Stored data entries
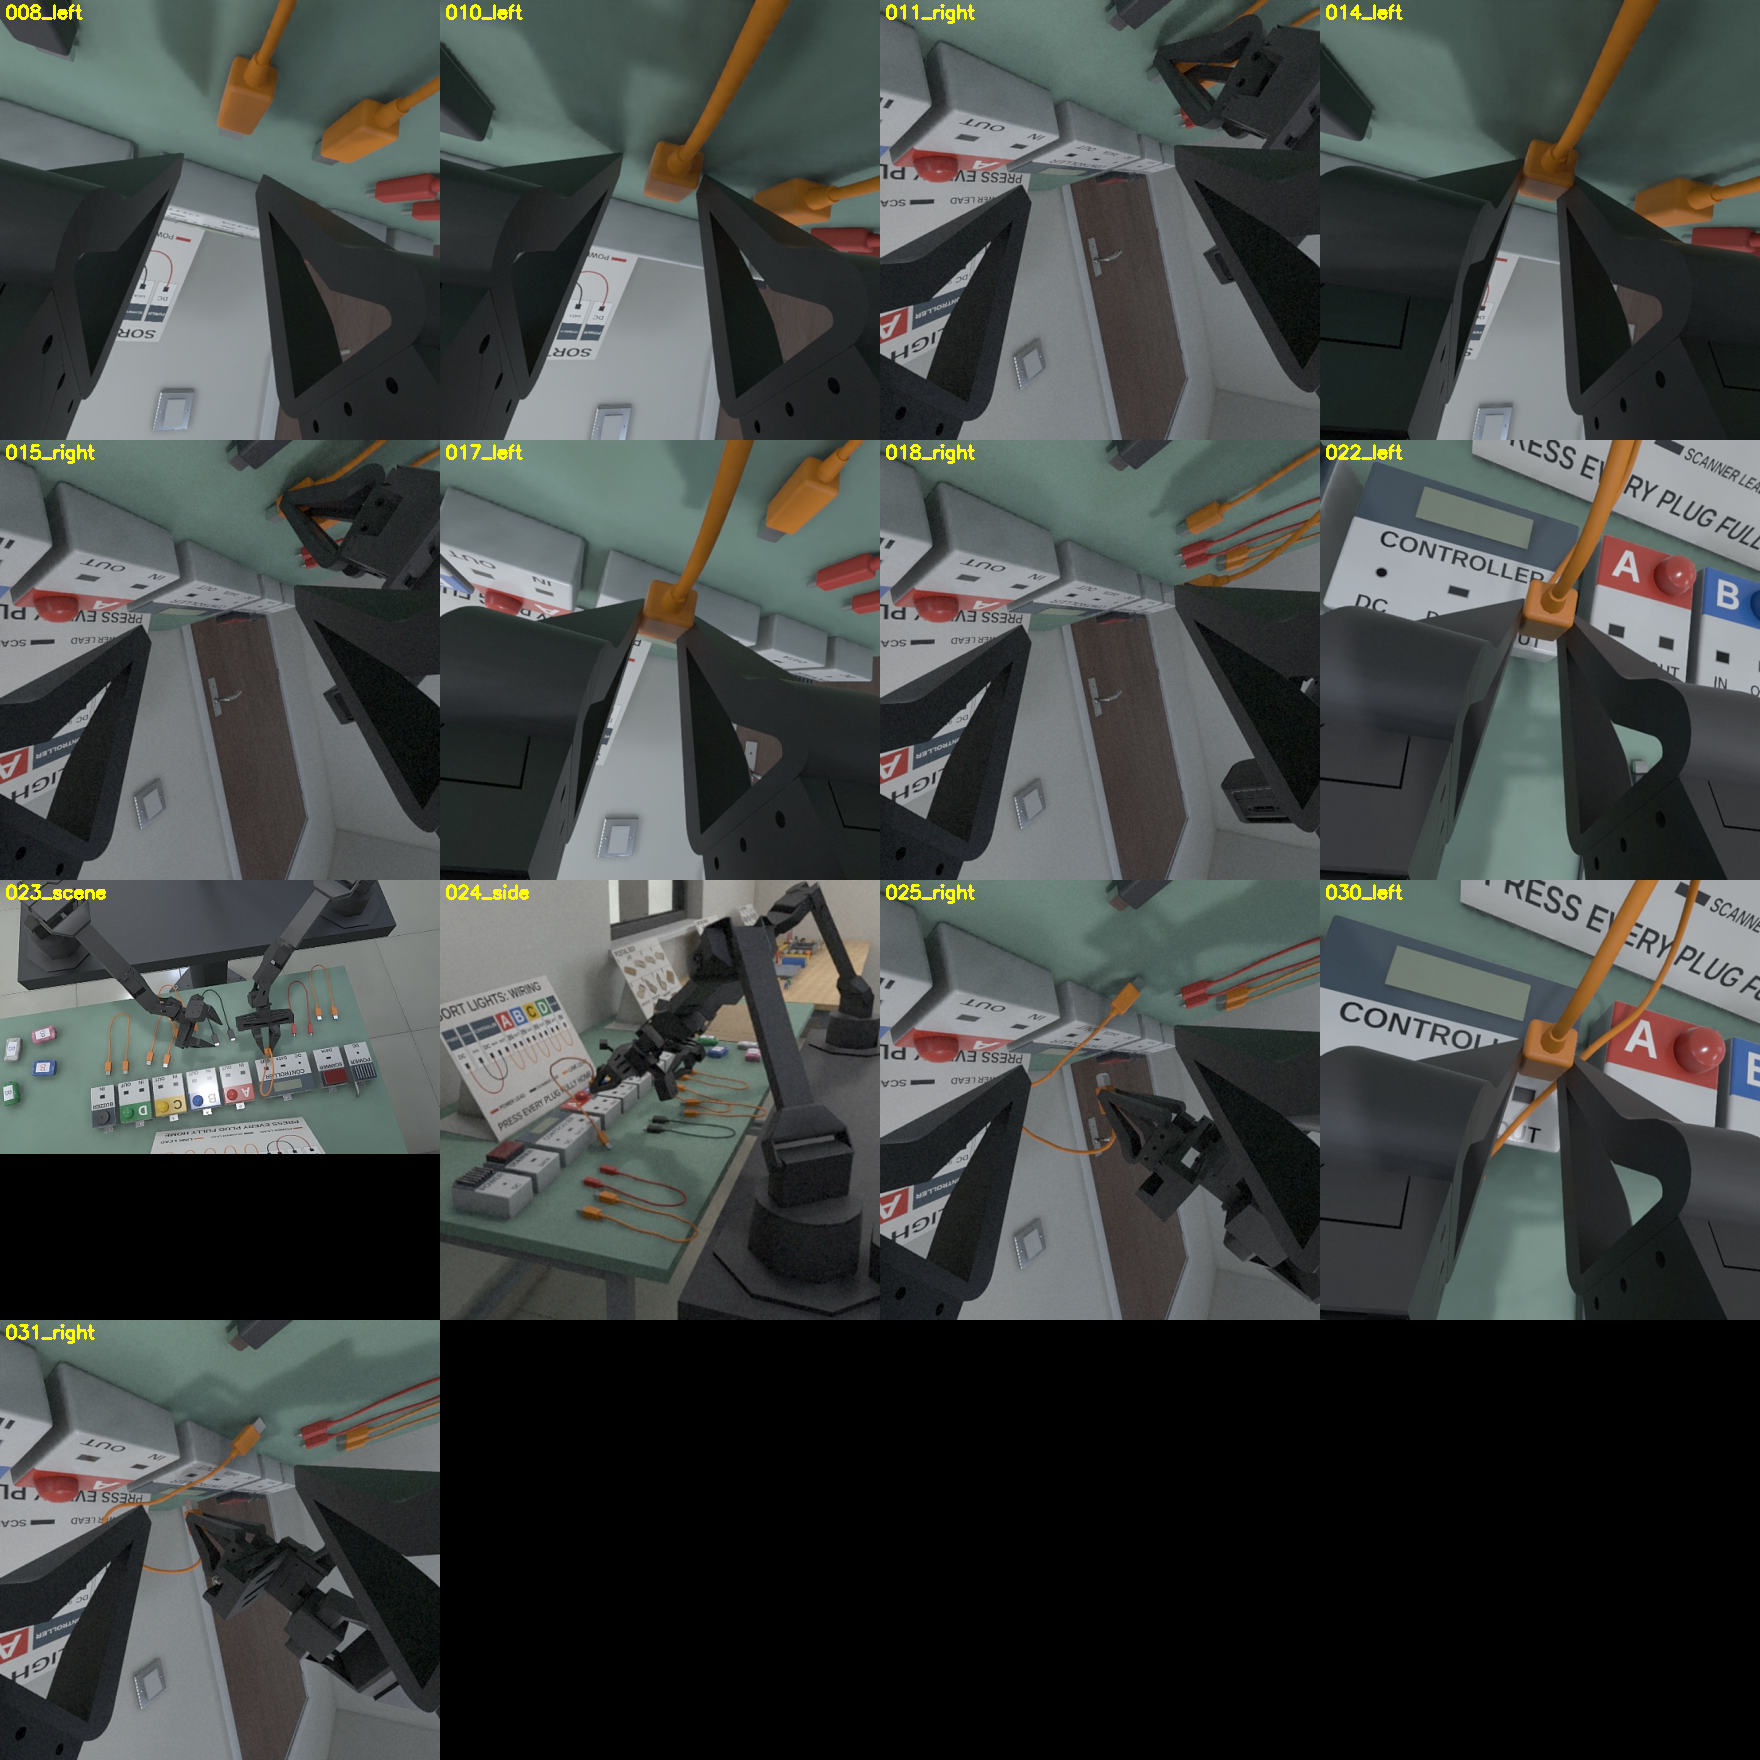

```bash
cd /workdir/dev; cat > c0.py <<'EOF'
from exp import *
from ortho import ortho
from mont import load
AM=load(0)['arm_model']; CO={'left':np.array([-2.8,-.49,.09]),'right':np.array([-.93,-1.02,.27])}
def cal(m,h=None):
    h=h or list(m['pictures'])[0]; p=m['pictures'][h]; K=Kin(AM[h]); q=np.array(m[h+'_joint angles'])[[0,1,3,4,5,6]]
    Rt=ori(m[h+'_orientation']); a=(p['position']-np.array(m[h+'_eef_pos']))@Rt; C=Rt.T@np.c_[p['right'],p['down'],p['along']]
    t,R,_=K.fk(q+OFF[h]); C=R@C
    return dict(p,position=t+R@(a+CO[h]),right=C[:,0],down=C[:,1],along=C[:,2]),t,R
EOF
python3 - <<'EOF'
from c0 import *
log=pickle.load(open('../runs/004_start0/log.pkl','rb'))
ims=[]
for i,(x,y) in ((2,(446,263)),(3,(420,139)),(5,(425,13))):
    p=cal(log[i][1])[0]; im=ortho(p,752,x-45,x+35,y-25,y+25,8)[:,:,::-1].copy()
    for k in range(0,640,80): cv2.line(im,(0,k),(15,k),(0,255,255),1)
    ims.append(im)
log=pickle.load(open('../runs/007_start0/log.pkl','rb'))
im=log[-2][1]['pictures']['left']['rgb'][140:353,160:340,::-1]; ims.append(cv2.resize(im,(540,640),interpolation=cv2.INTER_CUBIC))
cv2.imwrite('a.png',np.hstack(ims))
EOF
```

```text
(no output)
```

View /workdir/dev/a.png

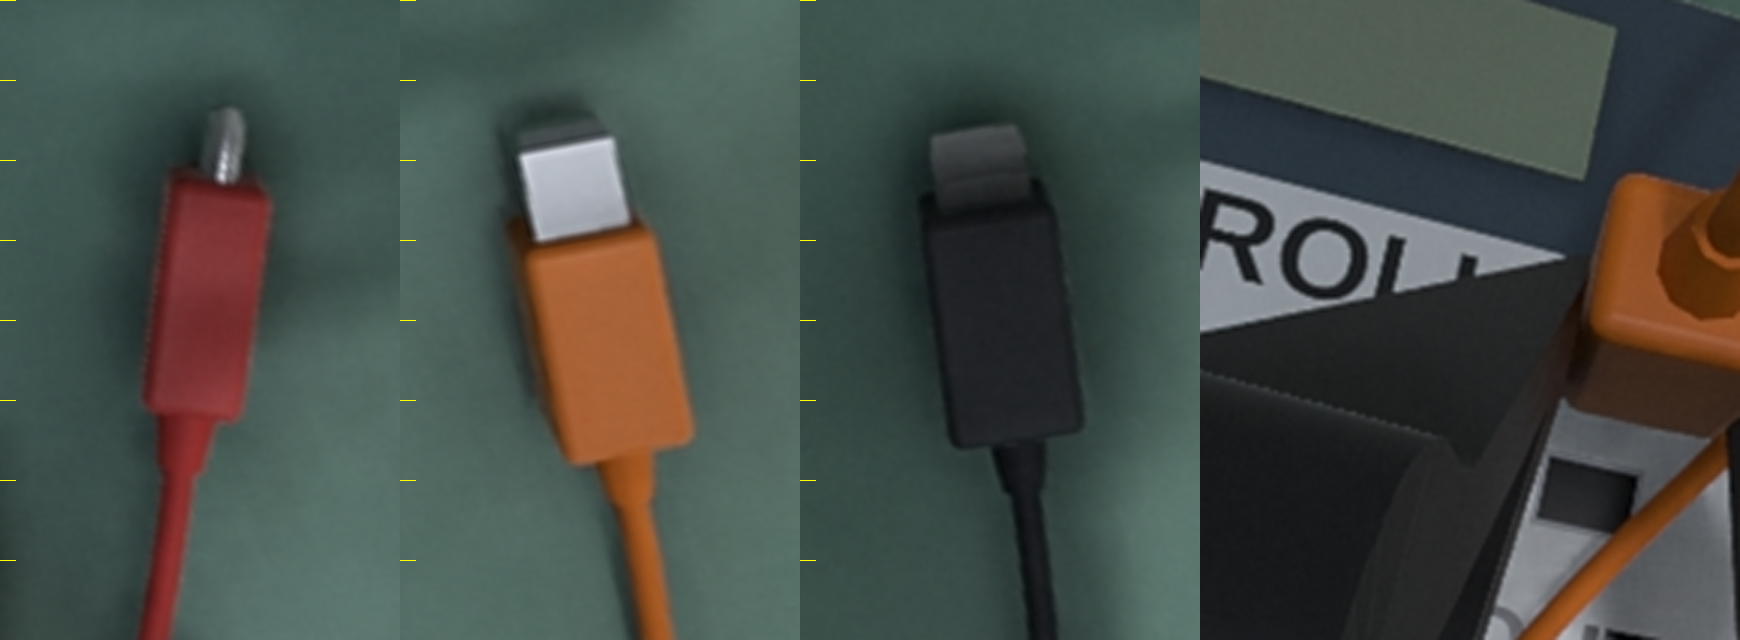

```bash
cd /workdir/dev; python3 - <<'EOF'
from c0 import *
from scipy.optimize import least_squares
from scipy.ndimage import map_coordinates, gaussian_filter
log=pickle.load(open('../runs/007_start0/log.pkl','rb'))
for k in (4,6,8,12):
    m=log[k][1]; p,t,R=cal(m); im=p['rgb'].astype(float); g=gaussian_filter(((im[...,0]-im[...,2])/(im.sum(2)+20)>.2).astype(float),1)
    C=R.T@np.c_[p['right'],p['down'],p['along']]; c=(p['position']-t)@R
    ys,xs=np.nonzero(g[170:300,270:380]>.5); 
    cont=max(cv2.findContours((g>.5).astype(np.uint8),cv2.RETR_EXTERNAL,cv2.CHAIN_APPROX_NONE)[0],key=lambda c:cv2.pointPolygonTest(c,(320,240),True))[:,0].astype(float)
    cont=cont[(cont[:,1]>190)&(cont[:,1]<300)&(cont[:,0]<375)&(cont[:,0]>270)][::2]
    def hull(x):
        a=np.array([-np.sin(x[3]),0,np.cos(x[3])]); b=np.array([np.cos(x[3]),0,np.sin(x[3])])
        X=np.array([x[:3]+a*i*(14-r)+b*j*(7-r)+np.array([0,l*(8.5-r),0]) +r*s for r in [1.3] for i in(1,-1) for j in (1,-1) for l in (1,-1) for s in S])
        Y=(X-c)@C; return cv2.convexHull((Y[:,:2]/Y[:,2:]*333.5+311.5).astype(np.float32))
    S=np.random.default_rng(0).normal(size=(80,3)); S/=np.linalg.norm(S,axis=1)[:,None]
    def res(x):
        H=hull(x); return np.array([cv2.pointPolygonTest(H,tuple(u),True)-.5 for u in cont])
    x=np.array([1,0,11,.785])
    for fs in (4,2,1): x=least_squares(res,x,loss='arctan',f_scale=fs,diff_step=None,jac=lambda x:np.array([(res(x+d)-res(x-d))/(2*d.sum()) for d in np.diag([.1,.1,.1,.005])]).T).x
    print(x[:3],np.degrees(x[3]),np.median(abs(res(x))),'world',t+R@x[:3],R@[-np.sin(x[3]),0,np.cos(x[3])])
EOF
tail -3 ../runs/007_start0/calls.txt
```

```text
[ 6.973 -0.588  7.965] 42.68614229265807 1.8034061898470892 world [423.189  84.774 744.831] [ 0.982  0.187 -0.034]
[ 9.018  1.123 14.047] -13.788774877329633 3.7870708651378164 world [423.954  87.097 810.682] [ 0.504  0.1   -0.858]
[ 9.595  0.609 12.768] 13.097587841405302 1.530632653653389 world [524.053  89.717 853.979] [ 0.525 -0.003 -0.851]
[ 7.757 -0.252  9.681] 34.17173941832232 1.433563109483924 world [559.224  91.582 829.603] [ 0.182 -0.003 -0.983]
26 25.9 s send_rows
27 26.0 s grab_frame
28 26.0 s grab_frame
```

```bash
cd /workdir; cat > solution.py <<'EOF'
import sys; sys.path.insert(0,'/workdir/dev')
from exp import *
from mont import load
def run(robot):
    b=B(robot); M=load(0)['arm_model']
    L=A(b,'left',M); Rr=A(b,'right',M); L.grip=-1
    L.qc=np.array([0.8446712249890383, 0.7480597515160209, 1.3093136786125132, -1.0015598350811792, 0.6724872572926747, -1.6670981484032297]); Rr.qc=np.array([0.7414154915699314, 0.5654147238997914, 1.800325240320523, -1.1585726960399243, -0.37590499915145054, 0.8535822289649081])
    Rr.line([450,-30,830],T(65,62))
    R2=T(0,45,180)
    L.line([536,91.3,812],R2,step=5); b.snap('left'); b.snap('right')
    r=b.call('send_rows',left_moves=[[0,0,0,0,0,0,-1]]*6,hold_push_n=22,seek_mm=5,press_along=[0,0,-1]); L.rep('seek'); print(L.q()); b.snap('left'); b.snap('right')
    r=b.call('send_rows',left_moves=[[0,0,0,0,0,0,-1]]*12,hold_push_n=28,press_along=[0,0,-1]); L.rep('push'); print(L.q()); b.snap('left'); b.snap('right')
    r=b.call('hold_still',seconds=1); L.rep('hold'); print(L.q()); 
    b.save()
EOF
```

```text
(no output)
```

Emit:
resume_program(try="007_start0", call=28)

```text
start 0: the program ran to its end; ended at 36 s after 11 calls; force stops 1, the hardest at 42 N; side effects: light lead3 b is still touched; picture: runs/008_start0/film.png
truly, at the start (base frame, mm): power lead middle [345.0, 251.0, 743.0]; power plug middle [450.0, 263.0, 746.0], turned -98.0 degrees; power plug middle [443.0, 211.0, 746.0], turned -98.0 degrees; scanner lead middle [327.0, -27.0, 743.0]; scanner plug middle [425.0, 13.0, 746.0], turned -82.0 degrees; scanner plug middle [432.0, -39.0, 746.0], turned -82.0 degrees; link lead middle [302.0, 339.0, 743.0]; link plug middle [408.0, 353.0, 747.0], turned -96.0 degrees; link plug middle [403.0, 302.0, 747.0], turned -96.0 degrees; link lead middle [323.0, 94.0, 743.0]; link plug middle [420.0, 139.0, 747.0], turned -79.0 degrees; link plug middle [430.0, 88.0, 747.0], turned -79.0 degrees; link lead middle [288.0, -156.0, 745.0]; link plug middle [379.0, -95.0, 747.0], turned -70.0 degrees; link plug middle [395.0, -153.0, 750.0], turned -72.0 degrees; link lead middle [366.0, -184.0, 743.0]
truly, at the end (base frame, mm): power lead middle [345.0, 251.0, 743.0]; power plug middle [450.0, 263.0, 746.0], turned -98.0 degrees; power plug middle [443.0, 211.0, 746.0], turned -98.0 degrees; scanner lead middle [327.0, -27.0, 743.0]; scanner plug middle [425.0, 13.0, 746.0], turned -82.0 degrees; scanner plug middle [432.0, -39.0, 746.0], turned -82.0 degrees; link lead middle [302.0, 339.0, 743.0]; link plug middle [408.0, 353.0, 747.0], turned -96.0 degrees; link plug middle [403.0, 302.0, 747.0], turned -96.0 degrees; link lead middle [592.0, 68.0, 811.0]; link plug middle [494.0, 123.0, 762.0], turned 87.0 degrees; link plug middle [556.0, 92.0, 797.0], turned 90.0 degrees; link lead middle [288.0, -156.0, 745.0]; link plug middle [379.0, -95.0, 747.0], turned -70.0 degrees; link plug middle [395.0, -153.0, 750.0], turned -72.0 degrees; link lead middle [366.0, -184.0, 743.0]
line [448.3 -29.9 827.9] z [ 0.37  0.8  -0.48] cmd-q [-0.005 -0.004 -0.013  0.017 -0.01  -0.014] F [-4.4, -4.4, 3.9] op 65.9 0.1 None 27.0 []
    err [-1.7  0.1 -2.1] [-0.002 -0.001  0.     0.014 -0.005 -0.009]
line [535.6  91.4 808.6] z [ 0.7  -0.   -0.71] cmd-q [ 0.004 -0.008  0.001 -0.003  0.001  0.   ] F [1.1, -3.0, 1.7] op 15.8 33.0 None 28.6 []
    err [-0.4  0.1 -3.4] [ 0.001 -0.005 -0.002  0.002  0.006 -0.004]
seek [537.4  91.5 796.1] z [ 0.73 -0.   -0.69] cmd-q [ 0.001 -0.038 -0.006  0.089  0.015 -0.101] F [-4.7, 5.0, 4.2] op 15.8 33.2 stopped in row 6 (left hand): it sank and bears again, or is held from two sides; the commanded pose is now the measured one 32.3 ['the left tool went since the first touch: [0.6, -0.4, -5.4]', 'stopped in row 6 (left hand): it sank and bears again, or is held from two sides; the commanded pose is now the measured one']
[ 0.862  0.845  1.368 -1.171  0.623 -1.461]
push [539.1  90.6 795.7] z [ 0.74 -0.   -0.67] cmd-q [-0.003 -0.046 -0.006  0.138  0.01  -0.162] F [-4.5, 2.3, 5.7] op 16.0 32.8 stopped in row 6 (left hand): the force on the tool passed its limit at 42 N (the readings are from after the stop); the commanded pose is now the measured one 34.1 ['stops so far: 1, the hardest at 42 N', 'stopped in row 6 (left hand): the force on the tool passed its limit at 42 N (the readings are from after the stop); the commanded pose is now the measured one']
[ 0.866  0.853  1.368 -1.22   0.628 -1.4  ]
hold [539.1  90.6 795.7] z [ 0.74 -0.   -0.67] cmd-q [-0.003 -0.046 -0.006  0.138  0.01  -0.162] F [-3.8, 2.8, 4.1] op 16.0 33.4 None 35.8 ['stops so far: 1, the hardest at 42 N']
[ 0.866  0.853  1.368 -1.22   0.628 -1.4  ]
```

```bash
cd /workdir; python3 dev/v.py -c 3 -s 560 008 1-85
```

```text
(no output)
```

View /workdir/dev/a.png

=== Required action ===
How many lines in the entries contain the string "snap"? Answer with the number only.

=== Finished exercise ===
3